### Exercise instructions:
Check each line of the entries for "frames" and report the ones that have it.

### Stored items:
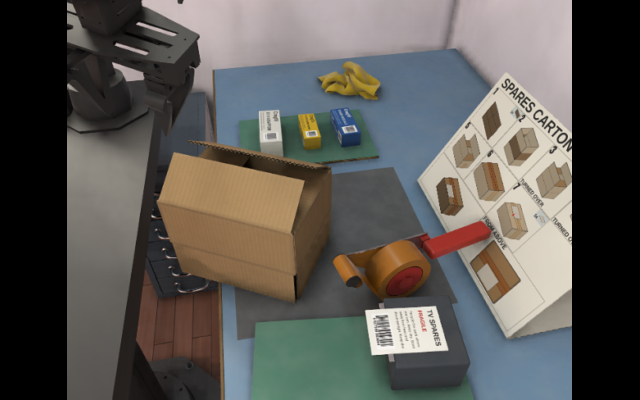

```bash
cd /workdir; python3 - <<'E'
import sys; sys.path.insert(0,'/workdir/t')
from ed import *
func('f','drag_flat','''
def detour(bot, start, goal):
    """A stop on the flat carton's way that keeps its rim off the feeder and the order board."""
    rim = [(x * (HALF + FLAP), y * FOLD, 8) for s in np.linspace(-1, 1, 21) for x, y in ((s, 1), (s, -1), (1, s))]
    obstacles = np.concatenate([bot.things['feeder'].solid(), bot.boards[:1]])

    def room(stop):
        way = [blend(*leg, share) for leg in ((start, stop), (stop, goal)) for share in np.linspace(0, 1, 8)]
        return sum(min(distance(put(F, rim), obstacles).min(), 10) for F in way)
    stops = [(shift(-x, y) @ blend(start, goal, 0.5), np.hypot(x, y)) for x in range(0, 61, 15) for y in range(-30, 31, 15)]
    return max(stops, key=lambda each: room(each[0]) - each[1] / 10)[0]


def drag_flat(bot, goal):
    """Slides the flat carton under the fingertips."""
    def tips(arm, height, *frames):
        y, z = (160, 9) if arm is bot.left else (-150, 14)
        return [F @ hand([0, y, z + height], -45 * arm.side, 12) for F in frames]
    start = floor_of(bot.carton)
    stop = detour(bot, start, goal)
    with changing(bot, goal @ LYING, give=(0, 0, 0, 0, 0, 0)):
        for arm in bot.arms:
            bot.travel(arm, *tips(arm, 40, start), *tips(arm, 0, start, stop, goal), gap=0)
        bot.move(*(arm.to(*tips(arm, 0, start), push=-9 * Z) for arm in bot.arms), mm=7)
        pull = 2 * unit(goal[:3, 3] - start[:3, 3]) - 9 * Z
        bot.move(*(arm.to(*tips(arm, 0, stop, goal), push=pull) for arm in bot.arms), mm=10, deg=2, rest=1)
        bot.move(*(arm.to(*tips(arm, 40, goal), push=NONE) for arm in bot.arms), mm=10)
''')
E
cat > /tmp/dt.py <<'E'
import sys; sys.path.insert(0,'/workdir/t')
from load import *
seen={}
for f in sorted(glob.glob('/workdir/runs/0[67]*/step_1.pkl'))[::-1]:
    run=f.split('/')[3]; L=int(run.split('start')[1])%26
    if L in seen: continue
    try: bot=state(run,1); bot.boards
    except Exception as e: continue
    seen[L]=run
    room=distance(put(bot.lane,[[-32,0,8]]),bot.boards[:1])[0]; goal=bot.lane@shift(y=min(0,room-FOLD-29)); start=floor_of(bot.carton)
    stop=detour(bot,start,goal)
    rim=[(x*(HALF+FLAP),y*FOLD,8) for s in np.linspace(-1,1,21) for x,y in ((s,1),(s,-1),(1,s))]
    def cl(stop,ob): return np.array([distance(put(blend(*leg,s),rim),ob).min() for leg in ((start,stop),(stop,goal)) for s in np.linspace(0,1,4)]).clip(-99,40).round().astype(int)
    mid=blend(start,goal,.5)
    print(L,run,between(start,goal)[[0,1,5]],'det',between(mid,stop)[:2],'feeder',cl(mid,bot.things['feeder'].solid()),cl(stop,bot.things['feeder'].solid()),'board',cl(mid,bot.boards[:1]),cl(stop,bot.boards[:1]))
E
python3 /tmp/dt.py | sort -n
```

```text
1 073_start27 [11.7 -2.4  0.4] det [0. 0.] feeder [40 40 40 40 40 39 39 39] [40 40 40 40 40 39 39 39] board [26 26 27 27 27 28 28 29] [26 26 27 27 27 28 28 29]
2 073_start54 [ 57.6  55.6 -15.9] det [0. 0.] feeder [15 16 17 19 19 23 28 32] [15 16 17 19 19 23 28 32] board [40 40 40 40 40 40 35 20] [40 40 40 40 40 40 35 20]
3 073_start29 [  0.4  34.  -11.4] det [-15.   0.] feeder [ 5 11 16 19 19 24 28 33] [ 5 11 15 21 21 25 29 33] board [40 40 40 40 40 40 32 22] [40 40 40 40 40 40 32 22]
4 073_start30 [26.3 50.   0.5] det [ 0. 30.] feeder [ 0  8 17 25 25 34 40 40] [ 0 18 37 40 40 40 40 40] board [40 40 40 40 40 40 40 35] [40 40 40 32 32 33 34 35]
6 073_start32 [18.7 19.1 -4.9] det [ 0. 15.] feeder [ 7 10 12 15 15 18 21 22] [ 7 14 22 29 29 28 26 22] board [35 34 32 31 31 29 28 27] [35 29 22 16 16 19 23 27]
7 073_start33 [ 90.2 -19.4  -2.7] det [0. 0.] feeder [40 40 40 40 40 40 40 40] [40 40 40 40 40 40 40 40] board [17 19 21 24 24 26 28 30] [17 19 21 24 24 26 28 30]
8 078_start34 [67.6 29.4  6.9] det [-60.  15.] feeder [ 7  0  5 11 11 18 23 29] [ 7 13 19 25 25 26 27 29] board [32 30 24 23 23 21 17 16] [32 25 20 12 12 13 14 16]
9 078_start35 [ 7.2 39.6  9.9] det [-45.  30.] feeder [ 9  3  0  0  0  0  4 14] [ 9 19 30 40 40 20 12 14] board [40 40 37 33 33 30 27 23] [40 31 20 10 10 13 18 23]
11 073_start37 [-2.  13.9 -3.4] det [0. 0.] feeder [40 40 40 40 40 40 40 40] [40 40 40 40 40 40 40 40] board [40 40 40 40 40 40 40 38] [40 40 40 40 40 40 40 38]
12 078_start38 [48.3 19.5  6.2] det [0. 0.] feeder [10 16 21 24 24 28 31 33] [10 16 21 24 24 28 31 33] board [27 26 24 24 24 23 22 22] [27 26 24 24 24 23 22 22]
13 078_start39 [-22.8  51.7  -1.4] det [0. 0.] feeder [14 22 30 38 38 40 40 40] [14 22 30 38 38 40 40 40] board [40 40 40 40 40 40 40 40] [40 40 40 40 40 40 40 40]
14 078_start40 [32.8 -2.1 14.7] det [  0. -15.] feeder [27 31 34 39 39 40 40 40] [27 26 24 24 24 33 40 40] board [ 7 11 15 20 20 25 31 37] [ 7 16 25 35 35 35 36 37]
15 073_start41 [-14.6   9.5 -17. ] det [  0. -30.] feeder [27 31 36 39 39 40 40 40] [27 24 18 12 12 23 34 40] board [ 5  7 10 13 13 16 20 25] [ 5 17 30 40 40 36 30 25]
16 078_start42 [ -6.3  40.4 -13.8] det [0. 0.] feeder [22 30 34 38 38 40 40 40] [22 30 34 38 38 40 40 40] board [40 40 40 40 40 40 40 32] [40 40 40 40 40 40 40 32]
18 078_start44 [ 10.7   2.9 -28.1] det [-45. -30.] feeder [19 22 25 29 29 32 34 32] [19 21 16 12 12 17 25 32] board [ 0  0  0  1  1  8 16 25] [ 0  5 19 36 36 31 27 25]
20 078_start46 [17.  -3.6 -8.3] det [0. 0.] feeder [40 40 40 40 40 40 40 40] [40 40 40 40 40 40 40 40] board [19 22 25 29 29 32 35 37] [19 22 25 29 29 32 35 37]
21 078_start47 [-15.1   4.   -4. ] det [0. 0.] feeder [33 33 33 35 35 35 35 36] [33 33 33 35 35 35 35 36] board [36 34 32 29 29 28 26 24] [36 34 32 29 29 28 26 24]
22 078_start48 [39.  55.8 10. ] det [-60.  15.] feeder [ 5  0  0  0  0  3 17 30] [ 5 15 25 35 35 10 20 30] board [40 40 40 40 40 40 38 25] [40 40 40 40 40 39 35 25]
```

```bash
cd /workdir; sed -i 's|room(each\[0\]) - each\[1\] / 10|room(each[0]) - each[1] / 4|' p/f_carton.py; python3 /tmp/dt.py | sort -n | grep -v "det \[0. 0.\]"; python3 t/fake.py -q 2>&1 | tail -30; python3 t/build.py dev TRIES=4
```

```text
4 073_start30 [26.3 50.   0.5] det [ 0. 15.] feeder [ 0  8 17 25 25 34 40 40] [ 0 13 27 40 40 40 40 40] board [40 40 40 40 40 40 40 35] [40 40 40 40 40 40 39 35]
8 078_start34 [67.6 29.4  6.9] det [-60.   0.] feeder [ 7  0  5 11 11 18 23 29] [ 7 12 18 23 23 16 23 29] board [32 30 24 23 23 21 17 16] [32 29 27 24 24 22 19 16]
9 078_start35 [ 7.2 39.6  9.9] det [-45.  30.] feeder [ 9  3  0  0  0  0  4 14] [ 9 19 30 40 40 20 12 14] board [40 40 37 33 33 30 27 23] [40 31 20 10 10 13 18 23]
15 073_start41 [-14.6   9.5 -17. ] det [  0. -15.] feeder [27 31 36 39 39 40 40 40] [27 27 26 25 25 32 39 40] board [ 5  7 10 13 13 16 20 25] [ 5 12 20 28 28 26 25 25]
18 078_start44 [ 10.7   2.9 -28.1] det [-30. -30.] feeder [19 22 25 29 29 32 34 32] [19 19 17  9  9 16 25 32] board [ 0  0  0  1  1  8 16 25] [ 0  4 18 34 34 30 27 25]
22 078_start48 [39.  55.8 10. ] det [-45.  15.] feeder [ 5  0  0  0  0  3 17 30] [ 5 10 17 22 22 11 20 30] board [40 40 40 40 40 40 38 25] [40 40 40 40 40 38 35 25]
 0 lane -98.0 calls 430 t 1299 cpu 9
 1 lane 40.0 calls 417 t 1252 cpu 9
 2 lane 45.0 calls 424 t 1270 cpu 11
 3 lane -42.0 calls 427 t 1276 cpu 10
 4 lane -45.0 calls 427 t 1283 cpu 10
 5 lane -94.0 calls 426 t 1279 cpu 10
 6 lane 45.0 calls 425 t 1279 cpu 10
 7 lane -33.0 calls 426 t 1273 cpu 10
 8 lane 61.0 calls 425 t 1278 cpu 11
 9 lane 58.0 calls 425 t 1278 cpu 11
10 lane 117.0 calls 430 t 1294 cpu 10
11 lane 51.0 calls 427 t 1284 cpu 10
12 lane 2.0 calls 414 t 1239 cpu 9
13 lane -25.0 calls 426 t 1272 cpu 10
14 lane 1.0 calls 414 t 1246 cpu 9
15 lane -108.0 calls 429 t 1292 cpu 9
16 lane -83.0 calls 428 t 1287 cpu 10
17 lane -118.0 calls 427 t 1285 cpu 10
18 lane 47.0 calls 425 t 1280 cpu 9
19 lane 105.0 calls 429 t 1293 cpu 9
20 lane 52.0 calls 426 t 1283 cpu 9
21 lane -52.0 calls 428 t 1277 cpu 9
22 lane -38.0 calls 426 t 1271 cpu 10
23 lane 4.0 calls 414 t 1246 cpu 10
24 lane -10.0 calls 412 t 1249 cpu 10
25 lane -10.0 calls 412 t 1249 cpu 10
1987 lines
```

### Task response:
    def tips(arm, height, *frames):
        return [F @ hand([0, y, z + height], -45 * arm.side, 12) for F in frames]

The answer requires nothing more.